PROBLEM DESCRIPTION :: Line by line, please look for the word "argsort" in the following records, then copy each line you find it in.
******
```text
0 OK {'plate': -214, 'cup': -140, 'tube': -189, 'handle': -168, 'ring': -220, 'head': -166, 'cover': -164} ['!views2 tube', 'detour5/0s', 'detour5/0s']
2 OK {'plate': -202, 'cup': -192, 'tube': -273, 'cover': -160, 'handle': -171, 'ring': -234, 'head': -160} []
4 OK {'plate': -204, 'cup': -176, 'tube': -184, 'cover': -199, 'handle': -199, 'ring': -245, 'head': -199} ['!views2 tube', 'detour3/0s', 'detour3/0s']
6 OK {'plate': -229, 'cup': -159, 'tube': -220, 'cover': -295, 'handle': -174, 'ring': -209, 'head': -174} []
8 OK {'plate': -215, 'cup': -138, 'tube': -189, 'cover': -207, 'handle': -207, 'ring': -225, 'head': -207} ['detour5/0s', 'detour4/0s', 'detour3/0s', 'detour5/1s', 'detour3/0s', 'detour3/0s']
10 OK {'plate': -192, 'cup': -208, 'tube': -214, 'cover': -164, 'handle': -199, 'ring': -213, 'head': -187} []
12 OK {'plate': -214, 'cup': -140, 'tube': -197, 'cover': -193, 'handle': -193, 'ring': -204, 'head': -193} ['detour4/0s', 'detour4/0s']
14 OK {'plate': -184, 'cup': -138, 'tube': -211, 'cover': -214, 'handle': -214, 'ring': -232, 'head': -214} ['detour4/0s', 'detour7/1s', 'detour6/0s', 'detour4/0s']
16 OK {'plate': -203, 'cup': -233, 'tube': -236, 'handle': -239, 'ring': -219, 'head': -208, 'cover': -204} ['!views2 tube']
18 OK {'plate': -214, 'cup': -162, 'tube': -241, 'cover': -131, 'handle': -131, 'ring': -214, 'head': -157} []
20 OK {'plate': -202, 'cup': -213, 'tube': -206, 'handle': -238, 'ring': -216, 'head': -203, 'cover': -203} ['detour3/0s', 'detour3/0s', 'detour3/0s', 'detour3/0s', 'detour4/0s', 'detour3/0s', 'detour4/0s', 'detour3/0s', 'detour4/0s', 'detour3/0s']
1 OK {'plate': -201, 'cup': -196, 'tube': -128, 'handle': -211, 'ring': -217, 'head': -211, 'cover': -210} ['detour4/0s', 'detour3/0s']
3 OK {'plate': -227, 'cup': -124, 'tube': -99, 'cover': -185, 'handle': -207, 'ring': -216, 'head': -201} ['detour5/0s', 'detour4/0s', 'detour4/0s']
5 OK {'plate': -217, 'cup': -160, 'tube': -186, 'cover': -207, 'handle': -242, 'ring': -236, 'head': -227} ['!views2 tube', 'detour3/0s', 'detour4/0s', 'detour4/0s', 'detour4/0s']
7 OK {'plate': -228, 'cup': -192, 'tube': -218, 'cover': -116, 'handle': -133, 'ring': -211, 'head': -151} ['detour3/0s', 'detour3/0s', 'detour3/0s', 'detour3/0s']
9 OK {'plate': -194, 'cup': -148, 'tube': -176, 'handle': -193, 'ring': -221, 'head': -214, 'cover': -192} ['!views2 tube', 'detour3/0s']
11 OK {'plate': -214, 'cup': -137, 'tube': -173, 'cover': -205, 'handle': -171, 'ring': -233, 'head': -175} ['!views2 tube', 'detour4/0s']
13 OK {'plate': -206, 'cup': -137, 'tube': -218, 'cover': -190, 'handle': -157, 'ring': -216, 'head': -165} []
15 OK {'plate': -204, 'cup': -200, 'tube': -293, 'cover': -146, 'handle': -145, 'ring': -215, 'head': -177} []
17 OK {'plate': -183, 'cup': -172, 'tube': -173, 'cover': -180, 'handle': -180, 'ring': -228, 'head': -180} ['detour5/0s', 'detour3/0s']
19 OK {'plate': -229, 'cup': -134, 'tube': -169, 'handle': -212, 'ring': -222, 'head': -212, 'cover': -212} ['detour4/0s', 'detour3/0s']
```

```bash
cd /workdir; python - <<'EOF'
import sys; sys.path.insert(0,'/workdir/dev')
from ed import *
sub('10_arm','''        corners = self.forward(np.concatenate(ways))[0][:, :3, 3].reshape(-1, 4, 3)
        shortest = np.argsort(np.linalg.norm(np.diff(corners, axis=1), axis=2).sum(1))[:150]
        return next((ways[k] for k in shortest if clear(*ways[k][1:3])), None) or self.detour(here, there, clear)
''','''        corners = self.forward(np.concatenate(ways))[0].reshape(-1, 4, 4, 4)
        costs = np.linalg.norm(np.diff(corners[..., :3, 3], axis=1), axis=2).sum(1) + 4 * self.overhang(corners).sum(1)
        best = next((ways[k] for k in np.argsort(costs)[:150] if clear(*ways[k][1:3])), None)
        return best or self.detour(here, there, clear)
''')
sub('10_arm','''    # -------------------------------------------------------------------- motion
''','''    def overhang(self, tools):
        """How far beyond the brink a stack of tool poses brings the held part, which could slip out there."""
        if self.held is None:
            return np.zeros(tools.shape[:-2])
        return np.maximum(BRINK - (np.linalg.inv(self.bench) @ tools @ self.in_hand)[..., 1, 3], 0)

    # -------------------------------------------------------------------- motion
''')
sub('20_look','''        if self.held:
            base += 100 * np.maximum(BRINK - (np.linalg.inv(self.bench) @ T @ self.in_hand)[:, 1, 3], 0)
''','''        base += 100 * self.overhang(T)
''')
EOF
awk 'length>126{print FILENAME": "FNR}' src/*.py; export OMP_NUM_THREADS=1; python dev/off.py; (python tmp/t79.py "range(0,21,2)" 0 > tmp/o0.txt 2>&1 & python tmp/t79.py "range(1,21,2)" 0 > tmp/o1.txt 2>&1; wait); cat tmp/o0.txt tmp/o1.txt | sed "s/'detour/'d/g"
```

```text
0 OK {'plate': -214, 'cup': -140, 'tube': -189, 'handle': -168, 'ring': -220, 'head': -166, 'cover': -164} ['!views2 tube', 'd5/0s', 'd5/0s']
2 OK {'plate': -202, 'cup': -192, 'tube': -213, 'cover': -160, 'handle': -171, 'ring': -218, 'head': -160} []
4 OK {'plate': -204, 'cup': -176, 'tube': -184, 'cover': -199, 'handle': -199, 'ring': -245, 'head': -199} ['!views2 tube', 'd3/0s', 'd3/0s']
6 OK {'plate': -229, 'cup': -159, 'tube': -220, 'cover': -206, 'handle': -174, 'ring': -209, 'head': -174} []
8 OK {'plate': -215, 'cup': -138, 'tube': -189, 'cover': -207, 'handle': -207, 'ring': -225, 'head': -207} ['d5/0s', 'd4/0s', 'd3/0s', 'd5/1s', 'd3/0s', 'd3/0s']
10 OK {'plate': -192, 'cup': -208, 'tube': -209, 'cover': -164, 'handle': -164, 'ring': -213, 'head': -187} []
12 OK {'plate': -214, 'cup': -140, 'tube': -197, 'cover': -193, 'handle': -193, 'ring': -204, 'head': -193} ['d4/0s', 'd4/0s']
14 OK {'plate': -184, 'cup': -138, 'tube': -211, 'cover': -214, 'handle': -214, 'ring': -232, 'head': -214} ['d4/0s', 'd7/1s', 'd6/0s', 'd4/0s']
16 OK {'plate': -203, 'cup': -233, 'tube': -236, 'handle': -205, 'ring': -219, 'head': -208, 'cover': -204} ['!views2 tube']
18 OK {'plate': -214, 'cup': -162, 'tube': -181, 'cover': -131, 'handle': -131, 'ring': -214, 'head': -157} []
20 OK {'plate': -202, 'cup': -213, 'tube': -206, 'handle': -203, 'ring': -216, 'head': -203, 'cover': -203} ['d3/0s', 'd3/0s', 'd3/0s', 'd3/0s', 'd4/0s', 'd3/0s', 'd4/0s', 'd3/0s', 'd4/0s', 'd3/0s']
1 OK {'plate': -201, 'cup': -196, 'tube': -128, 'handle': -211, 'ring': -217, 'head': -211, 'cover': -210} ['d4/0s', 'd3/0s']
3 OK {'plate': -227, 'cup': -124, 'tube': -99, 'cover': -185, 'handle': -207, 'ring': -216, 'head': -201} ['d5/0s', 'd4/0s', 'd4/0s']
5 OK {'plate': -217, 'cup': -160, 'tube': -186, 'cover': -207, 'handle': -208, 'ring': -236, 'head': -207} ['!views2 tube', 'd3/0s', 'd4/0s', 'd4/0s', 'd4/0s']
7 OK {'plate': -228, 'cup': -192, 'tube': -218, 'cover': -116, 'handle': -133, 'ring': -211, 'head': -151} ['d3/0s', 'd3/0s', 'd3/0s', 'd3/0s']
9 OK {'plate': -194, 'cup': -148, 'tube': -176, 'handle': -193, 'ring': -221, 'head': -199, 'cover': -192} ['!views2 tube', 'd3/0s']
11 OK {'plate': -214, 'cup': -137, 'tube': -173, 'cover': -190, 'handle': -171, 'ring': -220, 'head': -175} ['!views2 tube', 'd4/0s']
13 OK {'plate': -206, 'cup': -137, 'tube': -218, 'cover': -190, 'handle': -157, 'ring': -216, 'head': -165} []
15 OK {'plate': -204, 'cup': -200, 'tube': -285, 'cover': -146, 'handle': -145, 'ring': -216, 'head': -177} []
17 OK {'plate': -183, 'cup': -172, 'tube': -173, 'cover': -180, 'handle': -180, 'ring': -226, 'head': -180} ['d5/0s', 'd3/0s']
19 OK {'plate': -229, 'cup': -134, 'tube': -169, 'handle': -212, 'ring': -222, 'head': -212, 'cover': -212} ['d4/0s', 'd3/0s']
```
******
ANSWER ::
        shortest = np.argsort(np.linalg.norm(np.diff(corners, axis=1), axis=2).sum(1))[:150]
        best = next((ways[k] for k in np.argsort(costs)[:150] if clear(*ways[k][1:3])), None)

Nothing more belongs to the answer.